Funding is always a contentious issue for entrepreneurs who are on the verge of establishing their companies. They may resort to bootstrapping in the initial stages to get their businesses up and running. They have got to rely on external sources without accumulating too much debt. Unfortunately, these aspiring businessmen face a serious dilemma. They have 2 option open to them. These proprietors can approach a venture capitalist with a good reputation in the market. On the other hand, they can consult a reliable firm specializing in private equity. Industry experts say they need to know the difference between these potential fund managers.
Tyler Tysdal – Are venture capitalists and fund managers dealing in private equity the same?

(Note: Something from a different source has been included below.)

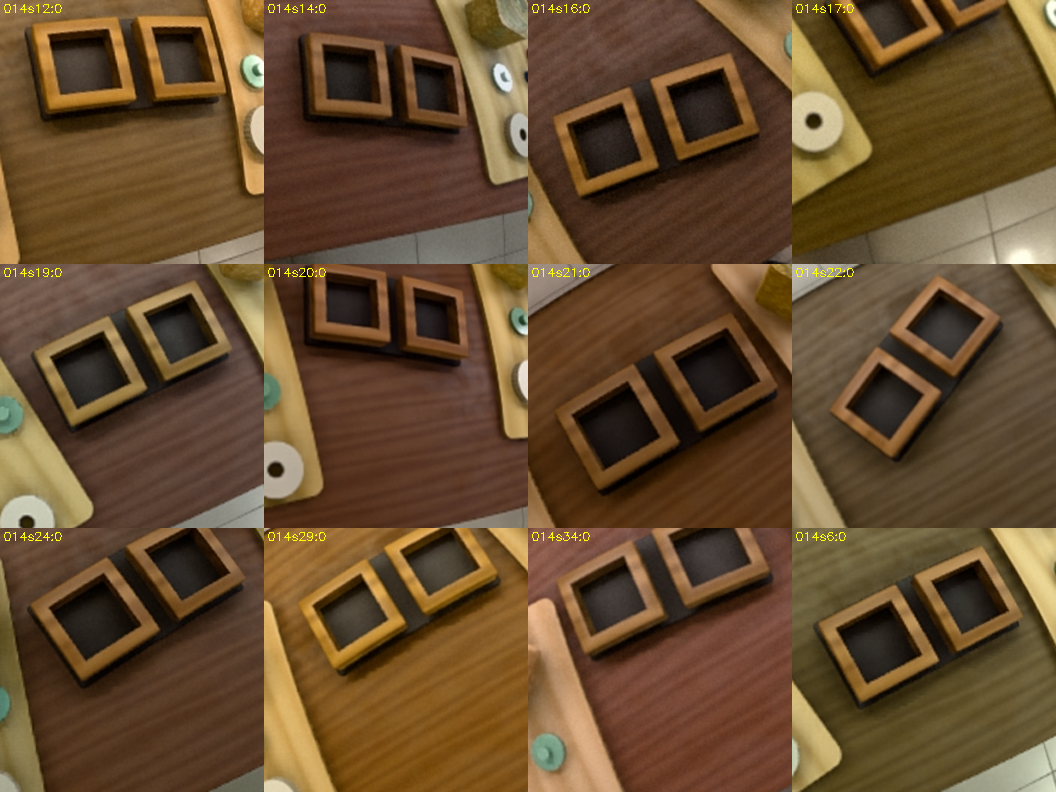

America can boast of many financial experts. However, very few of them can match the popularity and achievements of Tyler Tysdal. This MBA graduate is currently the managing partner of a family-owned business know as Platte Management. He also the founder and brainchild behind the operations of TitleCard Capital. This is a prominent firm specializing in private equity. The organization has been instrumental in helping individuals and businesses increase their wealth. The companies which came to him for assistance now own assets worth almost $700 million. This is no small feat. Today, TitleCard Capital is among the top financial organization in the country. He is actually a native of New York but currently resides in Denver, Colorado.
Tyler Tysdal says entrepreneurs need to understand an important fact. Venture capitalists and fund managers specializing in private equity both invest their money in businesses. In doing so, these financiers claim a percentage of the profits and ownership of these companies. However, they aren’t the same. This prominent financial analyst points out the following 2 important difference between them:
Venture capitalists tend to invest their money in potential start-up businesses and companies in emerging industries. The funds they accumulate for such organizations come from wealthy investors and prominent financial institutions. If the need arises, these financiers even approach investments banks. They prefer to create opportunities for concerns in developing ground-breaking technology. However, this isn’t the case with fund manager dealing with private equity. They invest in going-concerns who have to carry their operations for a number of years. However, these businesses have been under-performing in recent years.
Organizations specializing in venture capital don’t put all their eggs in one basket. These financiers prefer to diversify their investment. They find to invest their money in businesses operating in different sectors of the economy. This ensures the profits of another offset the losses from one concern. Moreover, they are a position to provide lucrative returns to all their investors.
On the other hand, a firm dealing with private equity invest their funds in select companies. Entrepreneurs need to remember private equity can be in the form of buyouts or exit considerations
Tyler Tysdal says venture capitalists and funding managers dealing in private equity can meet the needs of entrepreneurs. However, they need to keep in mind the above 2 important difference between these financiers. Only then can they make the right decision in the best interests of their businesses.